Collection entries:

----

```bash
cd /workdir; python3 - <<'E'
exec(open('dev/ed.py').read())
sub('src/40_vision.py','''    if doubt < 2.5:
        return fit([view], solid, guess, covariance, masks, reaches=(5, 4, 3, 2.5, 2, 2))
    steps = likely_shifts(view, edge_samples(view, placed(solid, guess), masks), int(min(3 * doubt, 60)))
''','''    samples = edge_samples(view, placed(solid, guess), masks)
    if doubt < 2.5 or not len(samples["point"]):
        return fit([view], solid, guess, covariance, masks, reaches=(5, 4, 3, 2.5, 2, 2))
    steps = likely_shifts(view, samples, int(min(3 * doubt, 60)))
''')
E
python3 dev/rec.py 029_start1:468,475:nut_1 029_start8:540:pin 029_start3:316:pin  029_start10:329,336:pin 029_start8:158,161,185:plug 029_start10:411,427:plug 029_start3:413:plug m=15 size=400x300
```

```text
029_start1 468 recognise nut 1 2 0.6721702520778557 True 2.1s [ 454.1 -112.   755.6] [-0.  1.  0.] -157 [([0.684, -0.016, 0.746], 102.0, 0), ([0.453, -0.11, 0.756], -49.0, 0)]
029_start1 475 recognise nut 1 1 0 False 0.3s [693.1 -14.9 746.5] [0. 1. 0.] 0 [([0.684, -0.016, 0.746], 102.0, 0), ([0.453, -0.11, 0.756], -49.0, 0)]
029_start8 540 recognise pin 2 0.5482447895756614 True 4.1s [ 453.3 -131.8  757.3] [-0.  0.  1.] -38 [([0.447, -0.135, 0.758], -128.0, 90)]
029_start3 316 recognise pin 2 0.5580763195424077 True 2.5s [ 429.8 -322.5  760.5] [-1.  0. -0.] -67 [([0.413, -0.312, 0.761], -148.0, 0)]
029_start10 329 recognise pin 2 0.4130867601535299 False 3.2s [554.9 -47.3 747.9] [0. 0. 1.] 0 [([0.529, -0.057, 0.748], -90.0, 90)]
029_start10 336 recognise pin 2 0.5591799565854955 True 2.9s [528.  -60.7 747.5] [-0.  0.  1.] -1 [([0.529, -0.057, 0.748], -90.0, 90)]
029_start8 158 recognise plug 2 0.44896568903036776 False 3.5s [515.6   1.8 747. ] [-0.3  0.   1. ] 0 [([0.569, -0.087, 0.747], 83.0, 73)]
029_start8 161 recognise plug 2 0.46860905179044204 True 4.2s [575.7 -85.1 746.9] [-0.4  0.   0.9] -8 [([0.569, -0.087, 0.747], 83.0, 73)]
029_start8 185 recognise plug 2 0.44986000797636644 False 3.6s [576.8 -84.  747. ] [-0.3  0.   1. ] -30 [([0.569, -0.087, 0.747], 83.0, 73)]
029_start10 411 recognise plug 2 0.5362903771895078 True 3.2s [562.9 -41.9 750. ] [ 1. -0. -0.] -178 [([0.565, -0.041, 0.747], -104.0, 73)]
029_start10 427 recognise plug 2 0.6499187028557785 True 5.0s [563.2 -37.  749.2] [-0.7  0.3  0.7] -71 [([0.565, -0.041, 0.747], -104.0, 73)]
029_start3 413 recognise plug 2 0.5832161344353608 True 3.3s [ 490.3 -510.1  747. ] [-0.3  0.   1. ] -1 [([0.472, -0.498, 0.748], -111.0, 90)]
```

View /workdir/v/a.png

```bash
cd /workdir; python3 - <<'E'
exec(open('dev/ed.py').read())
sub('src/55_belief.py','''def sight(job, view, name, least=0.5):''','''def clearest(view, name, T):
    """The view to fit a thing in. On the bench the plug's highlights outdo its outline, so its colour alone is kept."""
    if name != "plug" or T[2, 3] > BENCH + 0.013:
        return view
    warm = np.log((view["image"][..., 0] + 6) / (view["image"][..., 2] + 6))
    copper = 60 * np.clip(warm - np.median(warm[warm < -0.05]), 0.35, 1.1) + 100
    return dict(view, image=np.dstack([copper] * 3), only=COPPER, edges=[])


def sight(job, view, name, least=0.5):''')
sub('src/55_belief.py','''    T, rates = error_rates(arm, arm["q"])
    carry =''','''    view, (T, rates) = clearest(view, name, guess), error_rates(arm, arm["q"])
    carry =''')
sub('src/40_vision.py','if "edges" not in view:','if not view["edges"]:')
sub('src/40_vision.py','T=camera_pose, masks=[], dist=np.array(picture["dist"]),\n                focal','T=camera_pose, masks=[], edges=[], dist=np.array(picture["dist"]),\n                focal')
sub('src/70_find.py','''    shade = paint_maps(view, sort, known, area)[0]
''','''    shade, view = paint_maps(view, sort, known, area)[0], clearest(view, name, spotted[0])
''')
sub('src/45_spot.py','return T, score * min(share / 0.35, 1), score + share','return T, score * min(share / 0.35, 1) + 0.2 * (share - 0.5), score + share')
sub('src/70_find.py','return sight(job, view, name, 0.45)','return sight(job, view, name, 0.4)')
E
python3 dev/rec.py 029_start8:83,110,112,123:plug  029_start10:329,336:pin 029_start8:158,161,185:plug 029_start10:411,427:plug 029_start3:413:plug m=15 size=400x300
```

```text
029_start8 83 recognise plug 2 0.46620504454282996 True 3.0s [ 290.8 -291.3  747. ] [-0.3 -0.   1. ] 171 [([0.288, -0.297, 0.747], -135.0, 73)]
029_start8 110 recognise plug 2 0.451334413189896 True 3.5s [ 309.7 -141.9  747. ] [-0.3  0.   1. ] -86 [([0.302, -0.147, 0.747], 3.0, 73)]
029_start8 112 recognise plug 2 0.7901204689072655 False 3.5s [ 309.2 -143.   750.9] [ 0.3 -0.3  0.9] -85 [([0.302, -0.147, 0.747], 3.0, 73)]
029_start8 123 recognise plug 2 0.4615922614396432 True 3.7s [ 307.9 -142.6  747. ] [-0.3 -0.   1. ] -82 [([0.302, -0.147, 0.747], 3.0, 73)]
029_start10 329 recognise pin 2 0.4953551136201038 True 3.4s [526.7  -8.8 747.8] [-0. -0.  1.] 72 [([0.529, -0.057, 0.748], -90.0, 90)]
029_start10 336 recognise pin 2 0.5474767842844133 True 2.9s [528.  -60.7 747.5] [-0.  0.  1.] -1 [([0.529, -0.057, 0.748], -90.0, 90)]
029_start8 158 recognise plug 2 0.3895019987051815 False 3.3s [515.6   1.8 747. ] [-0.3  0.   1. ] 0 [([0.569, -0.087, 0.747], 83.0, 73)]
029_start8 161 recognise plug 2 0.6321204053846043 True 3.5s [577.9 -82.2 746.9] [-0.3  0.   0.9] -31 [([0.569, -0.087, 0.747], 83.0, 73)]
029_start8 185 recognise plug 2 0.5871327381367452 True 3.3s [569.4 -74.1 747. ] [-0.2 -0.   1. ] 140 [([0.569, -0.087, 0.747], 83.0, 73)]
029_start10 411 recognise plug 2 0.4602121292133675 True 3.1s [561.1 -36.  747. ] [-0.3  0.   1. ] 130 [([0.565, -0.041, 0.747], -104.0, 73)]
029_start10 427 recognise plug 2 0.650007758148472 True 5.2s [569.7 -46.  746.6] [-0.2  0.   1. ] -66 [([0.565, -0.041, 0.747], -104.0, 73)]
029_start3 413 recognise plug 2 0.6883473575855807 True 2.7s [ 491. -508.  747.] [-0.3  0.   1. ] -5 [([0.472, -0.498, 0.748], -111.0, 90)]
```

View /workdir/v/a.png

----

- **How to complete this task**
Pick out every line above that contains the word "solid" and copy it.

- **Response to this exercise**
        return fit([view], solid, guess, covariance, masks, reaches=(5, 4, 3, 2.5, 2, 2))
    steps = likely_shifts(view, edge_samples(view, placed(solid, guess), masks), int(min(3 * doubt, 60)))
''','''    samples = edge_samples(view, placed(solid, guess), masks)
        return fit([view], solid, guess, covariance, masks, reaches=(5, 4, 3, 2.5, 2, 2))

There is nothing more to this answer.